THEORIES OF LANGUAGE ACQUISITION.
Over the last fifty years, several theories have been put forward to explain the process by which children learn to understand and speak a language. They can be summarized as follows:
Individual most often
associated with theory
Children imitate adults. Their correct utterances are reinforced when they get what they want or are praised. Skinner
A child's brain contains special language-learning mechanisms at birth. Chomsky
Language is just one aspect of a child's overall intellectual development. Piaget
The behaviourist psychologists developed their theories while carrying out a series of experiments on animals. They observed that rats or birds, for example, could be taught to perform various tasks by encouraging habit-forming. Researchers rewarded desirable behaviour. This was known as positive reinforcement. Undesirable behaviour was punished or simply not rewarded - negative reinforcement. Skinner suggested that a child imitates the language of its parents or cares. Successful attempts are rewarded because an adult who recognizes a word spoken by a child will praise the child and/or give it what it is asking for. Successful utterances are therefore reinforced while unsuccessful ones are forgotten. Limitations of Behaviourism
While there must be some truth in Skinner's explanation, there are many objections to it.
Language is based on a set of structures or rules, which could not be worked out simply by imitating individual utterances. The mistakes made by children reveal that they are not simply imitating but actively working out and applying rules. Children are often unable to repeat what an adult says, especially if the adult utterance contains a structure the child has not yet started to use. The classic demonstration comes from the American psycholinguist David McNeill. The structure in question here involves negating verbs: Child: Nobody don't like me
Mother: No, say, "Nobody likes me."
Child: Nobody don't like me.
(Eight repetitions of this dialogue)
Mother: No, now listen carefully: say, "Nobody likes me."

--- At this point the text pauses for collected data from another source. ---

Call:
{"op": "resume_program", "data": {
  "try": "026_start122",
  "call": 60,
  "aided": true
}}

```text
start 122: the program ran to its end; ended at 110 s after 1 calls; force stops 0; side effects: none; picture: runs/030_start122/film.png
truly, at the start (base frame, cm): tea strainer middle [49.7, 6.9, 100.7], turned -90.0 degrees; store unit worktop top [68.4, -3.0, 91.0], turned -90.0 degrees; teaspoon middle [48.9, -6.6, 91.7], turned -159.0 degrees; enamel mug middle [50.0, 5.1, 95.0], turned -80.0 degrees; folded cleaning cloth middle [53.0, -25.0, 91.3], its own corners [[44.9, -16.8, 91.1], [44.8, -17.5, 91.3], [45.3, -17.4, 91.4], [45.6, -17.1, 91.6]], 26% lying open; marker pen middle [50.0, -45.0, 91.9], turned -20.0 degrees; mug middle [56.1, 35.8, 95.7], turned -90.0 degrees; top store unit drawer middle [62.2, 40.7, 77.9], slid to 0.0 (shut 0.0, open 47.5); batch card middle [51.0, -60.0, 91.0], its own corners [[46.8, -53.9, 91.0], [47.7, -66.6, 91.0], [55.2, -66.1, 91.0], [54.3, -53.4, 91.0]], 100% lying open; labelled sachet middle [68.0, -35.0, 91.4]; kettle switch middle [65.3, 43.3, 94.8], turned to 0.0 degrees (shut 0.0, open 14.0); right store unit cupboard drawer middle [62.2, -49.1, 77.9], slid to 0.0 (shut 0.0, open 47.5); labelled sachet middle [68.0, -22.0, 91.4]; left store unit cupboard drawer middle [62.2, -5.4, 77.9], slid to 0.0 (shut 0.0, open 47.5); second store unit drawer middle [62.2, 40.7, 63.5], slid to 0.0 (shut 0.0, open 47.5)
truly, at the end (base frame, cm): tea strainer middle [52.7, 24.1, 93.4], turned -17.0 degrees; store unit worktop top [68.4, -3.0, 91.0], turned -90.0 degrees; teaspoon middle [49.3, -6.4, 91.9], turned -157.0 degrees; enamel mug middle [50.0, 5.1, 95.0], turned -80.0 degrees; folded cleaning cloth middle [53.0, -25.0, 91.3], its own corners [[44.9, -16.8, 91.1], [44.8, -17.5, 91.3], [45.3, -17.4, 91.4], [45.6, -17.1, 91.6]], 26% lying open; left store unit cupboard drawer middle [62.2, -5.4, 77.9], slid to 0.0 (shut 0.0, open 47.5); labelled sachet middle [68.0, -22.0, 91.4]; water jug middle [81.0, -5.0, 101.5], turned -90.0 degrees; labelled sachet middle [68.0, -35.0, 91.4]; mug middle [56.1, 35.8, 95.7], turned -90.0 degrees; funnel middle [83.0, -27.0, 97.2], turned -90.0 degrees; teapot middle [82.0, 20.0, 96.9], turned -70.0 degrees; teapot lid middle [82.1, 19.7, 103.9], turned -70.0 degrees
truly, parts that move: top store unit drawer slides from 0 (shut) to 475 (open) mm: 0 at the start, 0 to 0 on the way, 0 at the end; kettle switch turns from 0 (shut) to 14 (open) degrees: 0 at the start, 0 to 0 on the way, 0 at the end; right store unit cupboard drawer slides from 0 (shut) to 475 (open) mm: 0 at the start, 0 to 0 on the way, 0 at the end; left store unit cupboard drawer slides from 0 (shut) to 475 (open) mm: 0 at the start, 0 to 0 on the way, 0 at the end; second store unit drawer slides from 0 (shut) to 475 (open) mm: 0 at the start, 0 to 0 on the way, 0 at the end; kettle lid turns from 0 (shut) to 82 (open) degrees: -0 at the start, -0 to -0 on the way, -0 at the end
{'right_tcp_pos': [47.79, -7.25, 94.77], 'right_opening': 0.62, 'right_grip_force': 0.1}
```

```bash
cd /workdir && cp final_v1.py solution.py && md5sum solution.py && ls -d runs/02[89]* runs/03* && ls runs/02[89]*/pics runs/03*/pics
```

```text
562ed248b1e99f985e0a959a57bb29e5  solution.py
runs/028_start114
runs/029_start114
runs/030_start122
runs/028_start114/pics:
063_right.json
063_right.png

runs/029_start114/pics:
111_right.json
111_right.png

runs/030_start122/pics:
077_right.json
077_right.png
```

Child: Oh! Nobody don't likes me.
There is evidence for a critical period for language acquisition. Children who have not acquired language by the age of about seven will never entirely catch up. The most famous example is that of Genie, discovered in 1970 at the age of 13. She had been severely neglected, brought up in isolation and deprived of normal human contact. Of course, she was disturbed and underdeveloped in many ways. During subsequent attempts at rehabilitation, her cares tried to teach her to speak. Despite some success, mainly in learning vocabulary, she never became a fluent speaker, failing to acquire the grammatical competence of the average five-year-old.
Noam Chomsky published a criticism of the behaviourist theory in 1957. In addition to some of the arguments listed above, he focused particularly on the impoverished language input children receive. Adults do not typically speak in grammatically complete sentences. In addition, what the child hears is only a small sample of language.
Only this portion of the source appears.